After seamanship came gunnery. Each of the different types of heavy but finely made weapons had to be learned in detail—a feat of memory when it came to the watch-like mechanism of the Maxim. Guns were disabled and had to be put right. They missed fire and were made by the instructors—old naval gunners—to play every dastardly trick conceivable. The final test which had to be successfully passed was the dismantling of each type of gun used in the auxiliary fleet and the reassembling of it.

With gunnery came also the marks and uses of the different kinds of ammunition, the systems of "spotting" and "range-finding." Every gun had its officer crew and the rapidity of fire was recorded. Each man in turn was chosen to give the necessary orders and to judge the ranges and deflections. In this way not only was the practical work learned by heart, but also the theory of naval gunnery, so far as it related to the smaller types of weapon.

The use of the depth charge, both mechanically and tactically, was expounded and practically demonstrated, together with that of the torpedo, the mine, mine laying and sweeping, and the peculiarities of various explosives. Rifle and revolver practice was encouraged, and morse and semaphore signalling formed part of the daily routine.

The training was not entirely preparatory for work afloat. Squad and company drill, rifle and bayonet exercise, and man[oe]uvring in extended order formed a part of the comprehensive training. One day, not many weeks after their arrival, the officers whose fortunes have been followed found themselves shouting orders and directing by arm and whistle lines of dusty camarades advancing over a common in the most approved military fashion.

The training was not all hard work. The gathering of so many men from all quarters of the world, with a wealth of experience and adventure behind them, was in itself a source of mutual interest—and incidentally an education in modern British Imperialism. Scarcely any part of the world went for long unrepresented in either the wardroom or gunroom of the old cruiser Hermione in those days of war, and many were the yarns told of Alaska days, hunting in Africa, experiences in remote corners of North America, pearling in the Pacific and life on the Indian frontier, to say nothing of wild nights on the seven seas. Grey heads and round, boyish faces, the university and the frontier, with a camaraderie seldom equalled.

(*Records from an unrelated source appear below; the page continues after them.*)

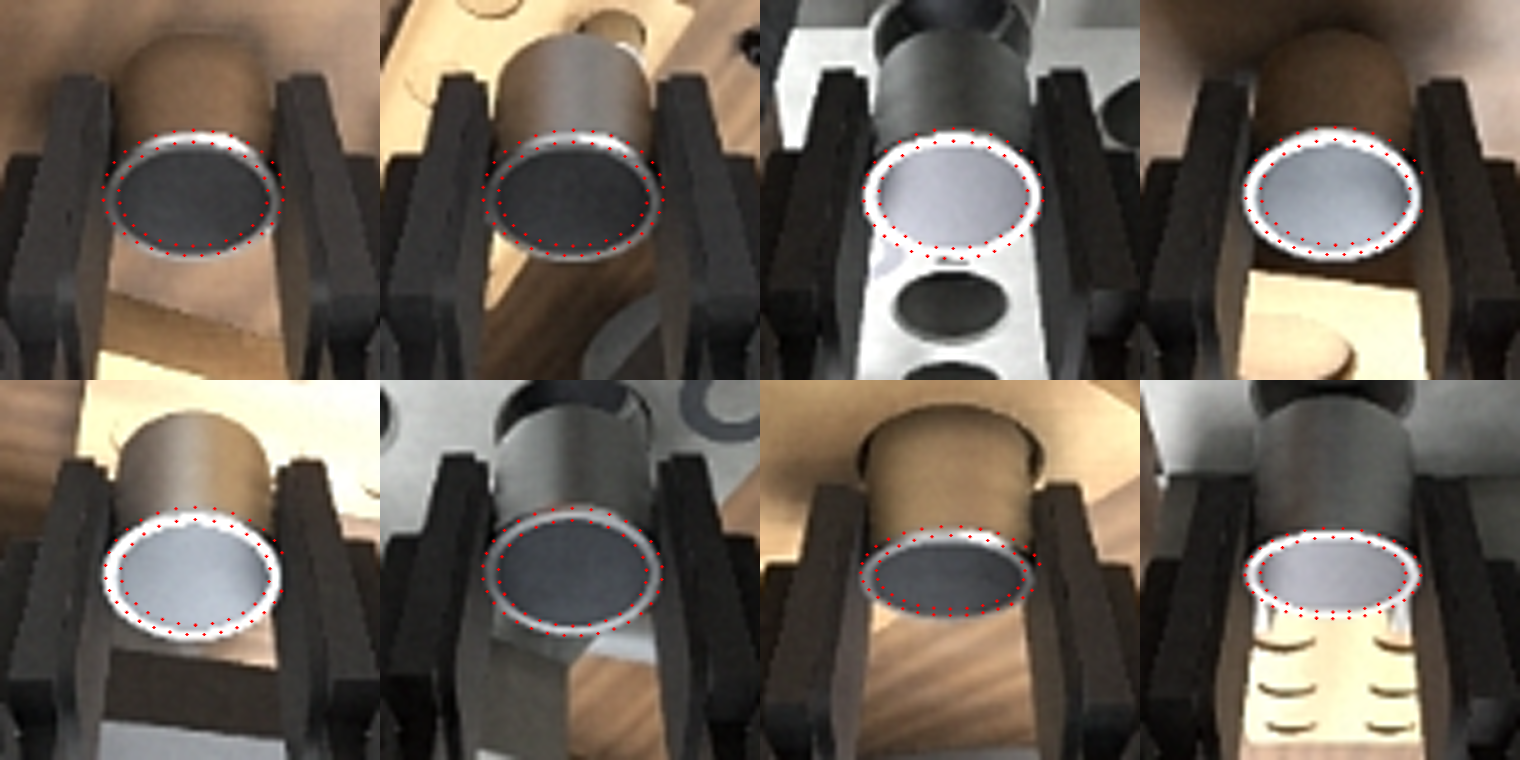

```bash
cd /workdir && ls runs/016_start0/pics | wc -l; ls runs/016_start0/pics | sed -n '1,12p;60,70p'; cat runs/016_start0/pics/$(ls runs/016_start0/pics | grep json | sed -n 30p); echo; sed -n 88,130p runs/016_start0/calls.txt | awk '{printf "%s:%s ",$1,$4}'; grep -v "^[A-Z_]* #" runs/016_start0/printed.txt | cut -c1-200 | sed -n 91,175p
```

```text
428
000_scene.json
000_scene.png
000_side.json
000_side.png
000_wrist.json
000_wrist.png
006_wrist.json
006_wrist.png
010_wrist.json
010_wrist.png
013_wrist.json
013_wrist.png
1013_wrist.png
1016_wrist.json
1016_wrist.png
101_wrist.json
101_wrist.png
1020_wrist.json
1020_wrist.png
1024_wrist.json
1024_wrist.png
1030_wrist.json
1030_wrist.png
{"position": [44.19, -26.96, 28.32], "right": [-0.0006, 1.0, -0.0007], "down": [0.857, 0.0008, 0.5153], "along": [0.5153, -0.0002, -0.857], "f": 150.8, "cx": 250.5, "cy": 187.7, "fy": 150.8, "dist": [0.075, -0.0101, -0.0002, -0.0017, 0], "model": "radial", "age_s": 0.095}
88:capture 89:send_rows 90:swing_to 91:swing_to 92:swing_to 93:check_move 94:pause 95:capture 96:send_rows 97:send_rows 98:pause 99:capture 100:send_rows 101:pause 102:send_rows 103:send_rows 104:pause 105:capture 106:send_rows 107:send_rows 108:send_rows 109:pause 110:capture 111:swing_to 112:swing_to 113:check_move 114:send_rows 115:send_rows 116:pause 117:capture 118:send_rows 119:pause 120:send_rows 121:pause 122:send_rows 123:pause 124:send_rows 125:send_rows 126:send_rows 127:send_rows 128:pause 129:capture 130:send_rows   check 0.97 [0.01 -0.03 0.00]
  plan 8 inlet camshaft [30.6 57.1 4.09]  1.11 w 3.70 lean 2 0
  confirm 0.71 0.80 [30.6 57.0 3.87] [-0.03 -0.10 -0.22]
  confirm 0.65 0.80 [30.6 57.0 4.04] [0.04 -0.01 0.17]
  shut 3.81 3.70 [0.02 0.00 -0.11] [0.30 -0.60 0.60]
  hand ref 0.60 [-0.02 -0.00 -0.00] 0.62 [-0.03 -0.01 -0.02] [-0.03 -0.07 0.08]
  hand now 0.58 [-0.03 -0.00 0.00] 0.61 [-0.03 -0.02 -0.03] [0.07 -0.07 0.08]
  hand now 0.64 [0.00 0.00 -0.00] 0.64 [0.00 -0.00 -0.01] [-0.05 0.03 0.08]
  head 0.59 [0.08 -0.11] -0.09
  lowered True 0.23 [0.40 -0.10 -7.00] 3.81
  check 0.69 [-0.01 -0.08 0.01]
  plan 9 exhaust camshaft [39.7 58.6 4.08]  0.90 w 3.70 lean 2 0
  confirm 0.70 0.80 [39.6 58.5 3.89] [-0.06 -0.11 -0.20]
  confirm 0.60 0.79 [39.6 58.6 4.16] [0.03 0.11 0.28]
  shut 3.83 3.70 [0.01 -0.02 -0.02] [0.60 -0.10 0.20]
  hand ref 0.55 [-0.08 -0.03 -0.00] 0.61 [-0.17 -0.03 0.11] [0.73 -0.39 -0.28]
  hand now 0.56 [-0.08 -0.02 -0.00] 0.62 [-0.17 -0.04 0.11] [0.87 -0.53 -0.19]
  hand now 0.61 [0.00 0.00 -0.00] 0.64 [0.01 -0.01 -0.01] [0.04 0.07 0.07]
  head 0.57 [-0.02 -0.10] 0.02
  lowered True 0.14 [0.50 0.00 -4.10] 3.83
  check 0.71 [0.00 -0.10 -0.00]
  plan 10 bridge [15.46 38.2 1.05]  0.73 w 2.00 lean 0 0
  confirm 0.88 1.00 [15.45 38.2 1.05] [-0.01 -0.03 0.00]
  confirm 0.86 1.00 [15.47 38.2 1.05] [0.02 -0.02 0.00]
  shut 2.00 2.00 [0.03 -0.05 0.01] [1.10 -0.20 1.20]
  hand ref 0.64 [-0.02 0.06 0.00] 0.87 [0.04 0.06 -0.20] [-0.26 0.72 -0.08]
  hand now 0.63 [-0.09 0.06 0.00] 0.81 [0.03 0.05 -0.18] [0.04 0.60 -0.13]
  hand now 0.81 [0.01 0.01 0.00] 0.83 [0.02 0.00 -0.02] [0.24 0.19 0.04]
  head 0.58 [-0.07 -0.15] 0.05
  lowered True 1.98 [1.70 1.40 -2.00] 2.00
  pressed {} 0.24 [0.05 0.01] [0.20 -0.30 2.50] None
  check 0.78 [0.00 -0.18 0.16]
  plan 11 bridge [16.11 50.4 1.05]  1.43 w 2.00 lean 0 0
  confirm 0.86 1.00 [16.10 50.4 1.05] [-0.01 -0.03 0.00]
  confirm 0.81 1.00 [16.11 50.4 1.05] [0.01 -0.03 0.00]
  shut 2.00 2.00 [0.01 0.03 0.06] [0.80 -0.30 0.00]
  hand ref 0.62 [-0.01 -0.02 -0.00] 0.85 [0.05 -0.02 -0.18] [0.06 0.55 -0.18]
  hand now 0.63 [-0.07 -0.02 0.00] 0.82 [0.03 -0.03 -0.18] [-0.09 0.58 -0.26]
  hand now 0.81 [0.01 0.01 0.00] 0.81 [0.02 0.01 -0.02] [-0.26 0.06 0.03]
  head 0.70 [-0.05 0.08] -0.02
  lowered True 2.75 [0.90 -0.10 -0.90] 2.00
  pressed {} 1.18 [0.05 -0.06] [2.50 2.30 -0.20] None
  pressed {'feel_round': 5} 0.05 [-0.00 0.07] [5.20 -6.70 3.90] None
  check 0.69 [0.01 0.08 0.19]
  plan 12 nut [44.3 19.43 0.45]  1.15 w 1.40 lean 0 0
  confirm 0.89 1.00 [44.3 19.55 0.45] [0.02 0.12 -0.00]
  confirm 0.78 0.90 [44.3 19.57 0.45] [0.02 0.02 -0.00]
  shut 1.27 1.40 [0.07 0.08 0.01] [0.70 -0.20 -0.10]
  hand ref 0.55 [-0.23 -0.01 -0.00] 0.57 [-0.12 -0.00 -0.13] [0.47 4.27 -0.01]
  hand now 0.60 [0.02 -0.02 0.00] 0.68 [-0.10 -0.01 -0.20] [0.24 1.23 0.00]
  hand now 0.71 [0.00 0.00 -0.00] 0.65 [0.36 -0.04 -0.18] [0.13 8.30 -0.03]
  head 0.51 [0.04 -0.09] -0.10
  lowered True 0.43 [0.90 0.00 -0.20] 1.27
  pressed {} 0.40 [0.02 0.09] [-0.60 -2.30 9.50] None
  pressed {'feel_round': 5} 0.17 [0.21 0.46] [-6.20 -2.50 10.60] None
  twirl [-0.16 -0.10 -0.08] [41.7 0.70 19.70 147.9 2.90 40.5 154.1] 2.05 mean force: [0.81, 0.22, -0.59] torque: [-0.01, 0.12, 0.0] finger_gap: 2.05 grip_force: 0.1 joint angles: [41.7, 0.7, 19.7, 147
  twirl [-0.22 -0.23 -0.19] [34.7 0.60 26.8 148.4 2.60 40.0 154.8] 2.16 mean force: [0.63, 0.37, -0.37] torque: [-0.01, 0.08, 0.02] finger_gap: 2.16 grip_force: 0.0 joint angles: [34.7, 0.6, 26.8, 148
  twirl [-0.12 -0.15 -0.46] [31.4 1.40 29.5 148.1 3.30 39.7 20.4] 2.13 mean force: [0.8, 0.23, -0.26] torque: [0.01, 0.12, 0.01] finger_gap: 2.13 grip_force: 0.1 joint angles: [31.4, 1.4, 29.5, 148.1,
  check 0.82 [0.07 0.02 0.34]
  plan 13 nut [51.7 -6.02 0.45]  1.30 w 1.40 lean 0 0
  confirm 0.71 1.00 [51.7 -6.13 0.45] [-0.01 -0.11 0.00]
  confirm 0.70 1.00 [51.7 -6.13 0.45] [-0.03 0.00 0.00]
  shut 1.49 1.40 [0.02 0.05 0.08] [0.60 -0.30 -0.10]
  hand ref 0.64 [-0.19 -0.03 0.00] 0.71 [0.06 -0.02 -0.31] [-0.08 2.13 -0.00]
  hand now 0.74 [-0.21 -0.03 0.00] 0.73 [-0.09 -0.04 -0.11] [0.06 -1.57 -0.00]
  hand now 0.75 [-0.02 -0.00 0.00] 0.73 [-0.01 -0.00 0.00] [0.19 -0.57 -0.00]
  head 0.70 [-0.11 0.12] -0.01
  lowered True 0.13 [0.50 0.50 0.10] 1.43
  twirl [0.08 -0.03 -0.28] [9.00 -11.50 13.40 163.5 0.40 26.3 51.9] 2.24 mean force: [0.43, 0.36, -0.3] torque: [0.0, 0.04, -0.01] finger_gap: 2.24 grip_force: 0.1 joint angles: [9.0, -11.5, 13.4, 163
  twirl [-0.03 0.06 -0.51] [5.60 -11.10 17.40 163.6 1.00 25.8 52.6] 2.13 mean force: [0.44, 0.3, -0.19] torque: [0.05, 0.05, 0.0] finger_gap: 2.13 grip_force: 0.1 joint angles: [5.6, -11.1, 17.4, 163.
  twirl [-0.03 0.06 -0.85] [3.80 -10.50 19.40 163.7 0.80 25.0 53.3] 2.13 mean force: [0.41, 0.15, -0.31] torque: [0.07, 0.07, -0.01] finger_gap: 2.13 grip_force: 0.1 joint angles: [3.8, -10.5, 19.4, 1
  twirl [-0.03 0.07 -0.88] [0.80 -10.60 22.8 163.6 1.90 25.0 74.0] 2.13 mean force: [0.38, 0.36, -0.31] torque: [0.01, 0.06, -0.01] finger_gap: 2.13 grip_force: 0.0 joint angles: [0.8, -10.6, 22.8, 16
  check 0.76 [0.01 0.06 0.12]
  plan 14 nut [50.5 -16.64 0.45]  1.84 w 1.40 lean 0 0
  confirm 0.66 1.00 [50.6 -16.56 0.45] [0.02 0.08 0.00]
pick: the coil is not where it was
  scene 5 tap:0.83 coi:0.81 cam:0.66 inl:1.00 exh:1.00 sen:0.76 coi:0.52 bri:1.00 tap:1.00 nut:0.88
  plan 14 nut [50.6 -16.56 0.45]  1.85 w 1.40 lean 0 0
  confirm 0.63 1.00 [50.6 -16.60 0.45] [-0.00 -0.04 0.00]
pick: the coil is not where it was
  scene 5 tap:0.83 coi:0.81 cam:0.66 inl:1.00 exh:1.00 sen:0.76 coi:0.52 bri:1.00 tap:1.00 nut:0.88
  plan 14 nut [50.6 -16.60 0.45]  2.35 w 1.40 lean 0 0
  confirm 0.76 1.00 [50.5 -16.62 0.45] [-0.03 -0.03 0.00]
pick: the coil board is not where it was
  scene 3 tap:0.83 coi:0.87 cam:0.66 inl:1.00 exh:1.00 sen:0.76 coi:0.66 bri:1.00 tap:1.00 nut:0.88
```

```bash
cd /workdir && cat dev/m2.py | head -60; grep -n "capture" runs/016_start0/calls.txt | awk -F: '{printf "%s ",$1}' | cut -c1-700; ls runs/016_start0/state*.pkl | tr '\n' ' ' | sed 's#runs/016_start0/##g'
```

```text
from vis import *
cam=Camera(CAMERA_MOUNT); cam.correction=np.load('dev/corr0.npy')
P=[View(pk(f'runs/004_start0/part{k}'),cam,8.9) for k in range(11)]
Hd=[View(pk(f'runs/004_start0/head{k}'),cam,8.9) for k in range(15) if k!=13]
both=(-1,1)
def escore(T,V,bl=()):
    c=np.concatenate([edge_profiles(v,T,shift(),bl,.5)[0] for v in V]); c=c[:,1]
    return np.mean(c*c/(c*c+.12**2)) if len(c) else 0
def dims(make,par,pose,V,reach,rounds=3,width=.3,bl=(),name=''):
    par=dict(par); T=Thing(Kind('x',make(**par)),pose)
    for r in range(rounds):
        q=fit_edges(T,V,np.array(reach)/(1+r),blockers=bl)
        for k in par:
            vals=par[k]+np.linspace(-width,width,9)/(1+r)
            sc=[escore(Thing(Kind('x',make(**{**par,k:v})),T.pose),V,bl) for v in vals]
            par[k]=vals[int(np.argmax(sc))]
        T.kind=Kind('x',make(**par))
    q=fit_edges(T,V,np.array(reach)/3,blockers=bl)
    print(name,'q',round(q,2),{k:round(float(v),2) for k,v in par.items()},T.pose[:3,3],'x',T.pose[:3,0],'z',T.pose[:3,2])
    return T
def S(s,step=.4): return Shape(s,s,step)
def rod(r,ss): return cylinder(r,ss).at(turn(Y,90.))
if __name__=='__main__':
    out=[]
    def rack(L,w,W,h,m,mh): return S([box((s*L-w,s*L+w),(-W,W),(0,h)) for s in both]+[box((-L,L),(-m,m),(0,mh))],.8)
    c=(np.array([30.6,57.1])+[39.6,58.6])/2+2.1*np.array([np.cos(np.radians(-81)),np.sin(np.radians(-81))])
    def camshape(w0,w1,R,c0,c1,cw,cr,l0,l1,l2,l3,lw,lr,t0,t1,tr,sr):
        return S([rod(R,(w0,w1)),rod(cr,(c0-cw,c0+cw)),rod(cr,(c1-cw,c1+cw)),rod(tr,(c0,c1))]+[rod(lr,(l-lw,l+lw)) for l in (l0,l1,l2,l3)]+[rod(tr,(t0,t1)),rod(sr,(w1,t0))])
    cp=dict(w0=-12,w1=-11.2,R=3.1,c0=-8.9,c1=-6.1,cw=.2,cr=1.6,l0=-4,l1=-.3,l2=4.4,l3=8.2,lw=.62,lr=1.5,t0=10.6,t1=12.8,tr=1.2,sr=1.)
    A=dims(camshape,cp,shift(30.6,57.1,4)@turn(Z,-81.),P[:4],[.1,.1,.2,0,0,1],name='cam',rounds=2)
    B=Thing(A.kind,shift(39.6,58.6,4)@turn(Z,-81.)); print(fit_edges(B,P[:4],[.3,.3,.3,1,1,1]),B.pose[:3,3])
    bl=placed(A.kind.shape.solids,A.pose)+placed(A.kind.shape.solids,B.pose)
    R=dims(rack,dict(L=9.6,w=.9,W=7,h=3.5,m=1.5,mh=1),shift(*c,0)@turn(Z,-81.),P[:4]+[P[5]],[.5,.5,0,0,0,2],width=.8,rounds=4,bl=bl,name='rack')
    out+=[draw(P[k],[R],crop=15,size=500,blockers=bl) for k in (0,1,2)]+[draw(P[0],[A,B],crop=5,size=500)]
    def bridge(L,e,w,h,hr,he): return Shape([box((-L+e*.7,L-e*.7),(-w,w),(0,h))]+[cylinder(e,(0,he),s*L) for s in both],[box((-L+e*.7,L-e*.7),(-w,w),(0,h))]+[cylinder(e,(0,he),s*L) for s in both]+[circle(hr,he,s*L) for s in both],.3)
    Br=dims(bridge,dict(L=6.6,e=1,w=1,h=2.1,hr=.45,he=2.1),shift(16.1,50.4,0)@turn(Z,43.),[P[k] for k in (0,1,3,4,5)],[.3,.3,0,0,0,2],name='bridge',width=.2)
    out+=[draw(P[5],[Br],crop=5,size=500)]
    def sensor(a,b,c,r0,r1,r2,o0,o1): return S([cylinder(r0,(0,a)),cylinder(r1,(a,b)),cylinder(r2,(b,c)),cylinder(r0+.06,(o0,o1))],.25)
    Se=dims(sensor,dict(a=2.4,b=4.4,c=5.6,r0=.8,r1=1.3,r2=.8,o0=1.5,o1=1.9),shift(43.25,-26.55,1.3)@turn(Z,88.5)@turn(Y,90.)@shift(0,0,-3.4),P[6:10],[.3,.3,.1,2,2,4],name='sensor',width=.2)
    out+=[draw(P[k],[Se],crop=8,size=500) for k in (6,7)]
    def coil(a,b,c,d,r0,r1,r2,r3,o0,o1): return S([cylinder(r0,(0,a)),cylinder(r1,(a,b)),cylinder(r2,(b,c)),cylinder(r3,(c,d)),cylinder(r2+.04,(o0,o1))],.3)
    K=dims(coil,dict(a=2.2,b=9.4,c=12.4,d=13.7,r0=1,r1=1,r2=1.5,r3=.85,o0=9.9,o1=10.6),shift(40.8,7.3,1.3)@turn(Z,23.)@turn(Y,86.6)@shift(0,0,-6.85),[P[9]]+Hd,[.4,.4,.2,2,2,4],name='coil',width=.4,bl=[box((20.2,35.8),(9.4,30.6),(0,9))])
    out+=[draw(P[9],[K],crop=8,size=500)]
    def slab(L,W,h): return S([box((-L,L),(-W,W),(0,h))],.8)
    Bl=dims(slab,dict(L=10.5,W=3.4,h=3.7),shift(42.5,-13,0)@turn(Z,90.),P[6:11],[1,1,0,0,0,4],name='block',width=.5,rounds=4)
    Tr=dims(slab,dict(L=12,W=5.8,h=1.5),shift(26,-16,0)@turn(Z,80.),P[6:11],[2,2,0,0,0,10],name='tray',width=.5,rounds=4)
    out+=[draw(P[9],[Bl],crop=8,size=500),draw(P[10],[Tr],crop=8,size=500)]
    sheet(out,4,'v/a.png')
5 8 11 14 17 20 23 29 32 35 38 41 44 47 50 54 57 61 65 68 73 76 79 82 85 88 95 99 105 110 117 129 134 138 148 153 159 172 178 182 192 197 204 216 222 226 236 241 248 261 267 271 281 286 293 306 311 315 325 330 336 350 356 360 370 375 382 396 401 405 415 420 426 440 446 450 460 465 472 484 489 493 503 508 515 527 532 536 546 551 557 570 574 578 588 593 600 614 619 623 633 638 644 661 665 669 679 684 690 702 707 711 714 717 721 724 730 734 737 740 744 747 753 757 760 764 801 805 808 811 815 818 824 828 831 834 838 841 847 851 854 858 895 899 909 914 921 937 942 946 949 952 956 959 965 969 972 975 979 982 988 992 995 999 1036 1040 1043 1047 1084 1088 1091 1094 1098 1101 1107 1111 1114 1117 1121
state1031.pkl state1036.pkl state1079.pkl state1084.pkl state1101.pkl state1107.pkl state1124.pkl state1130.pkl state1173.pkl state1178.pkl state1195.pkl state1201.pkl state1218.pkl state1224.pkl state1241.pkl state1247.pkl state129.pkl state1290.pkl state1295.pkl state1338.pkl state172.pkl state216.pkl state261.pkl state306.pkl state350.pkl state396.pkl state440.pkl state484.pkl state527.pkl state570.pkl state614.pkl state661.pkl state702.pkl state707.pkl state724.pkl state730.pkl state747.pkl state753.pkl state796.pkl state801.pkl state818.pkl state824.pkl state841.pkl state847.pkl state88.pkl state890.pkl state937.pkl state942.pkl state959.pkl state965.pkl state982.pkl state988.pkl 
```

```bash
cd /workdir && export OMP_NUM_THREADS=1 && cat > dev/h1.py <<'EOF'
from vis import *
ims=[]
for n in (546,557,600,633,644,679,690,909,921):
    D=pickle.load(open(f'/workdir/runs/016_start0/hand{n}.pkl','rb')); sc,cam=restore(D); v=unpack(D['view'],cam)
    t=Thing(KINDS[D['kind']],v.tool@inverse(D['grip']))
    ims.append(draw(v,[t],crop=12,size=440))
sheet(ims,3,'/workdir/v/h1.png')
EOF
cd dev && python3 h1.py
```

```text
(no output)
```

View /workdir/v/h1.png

The period of training in the old cruiser was drawing to a close when each officer was appointed to "Boat Duty." There were five launches on duty at a time, and their crews had to be instantly ready day and night. The most coveted were the two 21-knot boats, used almost exclusively for the conveyance of pilots to and from the hospital ships and transports. Then came the patrol boat, a slow old tub with a comfortable cabin, and work out on Southampton Water at night. The three "duty boats" were for emergency use and were held at the disposal of the naval transport officer.

The duties on each boat varied and were in the nature of training. The pilot boat was required to lie alongside the cutter, out beyond the harbour, and to convey the pilots at high speed to and from the stream of shipping. It was a pleasant duty which entailed alternate nights in the generous, breezy company of the old sea-dogs of the cutter, with occasional races at half-a-mile a minute through the darkness and spray to the moving leviathans of the ocean.

The patrol ambled up and down the sheltered waterways during the day and night, examining the "permits" of fishermen and preventing the movement of small craft during the hours of darkness, when the long lines of troop-ships were leaving for France.

The work of the duty boats varied from day to day, but there was always the morning and evening mail to be collected from and delivered to the ships of the auxiliary fleet lying out in the fair-way.

When this spell of water-police work was over there came a few days' practice in the handling of the fast sea-going patrol launches, or "M.L.'s," about which so much has since been written in the daily papers.